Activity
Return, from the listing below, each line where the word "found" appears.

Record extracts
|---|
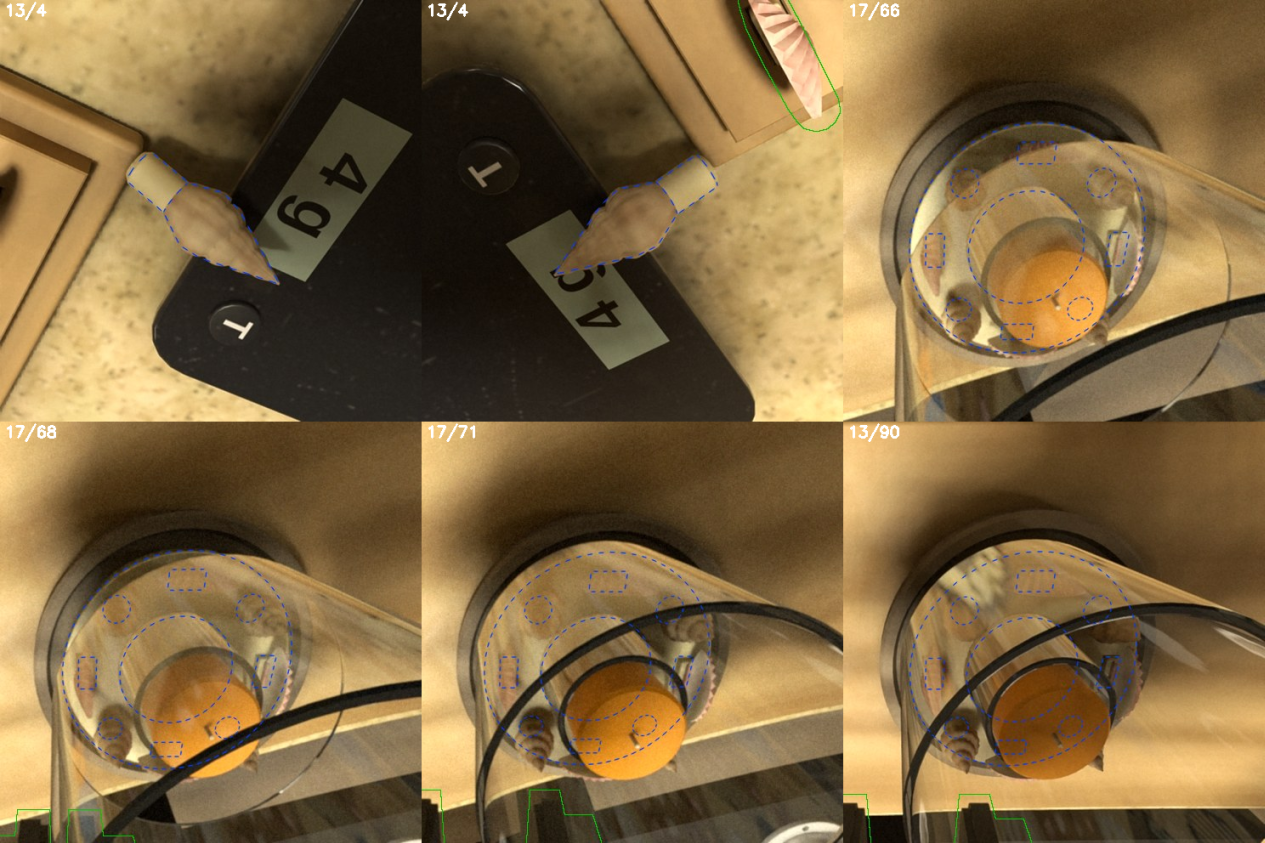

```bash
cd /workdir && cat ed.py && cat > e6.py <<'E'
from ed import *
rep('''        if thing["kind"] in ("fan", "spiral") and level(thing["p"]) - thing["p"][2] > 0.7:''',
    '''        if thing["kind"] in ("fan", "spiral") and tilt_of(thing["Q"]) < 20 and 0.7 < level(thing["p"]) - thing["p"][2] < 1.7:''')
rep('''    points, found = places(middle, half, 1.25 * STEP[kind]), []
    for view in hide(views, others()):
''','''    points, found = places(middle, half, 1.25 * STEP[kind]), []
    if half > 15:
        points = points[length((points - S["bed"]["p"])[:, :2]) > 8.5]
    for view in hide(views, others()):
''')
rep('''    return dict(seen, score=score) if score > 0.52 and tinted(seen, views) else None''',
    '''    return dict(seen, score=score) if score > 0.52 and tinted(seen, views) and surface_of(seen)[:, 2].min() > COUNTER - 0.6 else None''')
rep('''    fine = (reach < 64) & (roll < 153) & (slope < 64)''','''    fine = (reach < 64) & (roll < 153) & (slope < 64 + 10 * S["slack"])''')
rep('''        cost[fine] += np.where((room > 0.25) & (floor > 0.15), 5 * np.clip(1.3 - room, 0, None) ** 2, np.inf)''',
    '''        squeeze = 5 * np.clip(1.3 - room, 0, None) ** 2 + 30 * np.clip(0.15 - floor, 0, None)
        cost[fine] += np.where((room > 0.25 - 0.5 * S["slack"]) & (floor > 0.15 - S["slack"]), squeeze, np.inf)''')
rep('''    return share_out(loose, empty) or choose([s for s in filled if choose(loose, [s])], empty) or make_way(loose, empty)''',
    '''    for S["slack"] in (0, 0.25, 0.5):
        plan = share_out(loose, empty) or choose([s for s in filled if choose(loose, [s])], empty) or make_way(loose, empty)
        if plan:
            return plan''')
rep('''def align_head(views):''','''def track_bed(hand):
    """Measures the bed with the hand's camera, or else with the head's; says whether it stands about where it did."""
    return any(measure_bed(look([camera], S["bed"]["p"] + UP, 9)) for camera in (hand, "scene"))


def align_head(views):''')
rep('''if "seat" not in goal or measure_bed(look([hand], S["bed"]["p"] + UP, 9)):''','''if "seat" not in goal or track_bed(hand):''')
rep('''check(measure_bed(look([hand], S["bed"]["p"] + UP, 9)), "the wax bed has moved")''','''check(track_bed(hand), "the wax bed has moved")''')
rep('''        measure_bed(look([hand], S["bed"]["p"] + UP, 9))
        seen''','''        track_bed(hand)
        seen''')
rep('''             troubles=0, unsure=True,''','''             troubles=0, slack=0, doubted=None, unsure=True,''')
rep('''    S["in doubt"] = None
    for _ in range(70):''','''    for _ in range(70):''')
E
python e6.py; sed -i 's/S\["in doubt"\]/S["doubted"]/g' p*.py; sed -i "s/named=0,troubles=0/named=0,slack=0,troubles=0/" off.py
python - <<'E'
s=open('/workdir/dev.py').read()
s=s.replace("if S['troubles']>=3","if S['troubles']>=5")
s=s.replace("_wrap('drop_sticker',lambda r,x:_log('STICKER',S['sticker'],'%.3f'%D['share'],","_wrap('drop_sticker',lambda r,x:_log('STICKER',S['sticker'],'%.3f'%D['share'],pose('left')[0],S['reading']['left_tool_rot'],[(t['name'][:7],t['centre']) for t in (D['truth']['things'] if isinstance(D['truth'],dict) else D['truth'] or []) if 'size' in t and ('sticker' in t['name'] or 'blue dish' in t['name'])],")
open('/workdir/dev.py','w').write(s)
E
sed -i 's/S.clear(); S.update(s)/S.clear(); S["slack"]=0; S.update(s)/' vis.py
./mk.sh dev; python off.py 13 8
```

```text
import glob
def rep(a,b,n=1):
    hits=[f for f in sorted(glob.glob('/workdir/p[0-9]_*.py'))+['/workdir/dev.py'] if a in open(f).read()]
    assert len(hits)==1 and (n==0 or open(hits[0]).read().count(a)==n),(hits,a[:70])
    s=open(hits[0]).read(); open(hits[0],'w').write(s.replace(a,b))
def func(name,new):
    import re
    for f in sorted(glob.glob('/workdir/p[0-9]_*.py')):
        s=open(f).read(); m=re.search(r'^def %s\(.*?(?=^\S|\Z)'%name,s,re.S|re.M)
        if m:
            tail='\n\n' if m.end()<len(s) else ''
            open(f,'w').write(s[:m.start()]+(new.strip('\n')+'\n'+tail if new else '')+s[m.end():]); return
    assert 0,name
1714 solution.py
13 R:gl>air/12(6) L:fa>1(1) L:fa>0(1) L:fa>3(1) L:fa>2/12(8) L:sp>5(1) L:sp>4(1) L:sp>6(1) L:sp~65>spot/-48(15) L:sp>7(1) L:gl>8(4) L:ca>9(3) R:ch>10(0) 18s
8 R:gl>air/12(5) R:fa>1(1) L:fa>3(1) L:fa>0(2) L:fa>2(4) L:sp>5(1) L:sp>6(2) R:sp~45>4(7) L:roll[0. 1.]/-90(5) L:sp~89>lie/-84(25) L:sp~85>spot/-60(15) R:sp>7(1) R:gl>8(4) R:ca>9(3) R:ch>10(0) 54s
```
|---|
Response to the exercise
rep('''    points, found = places(middle, half, 1.25 * STEP[kind]), []
''','''    points, found = places(middle, half, 1.25 * STEP[kind]), []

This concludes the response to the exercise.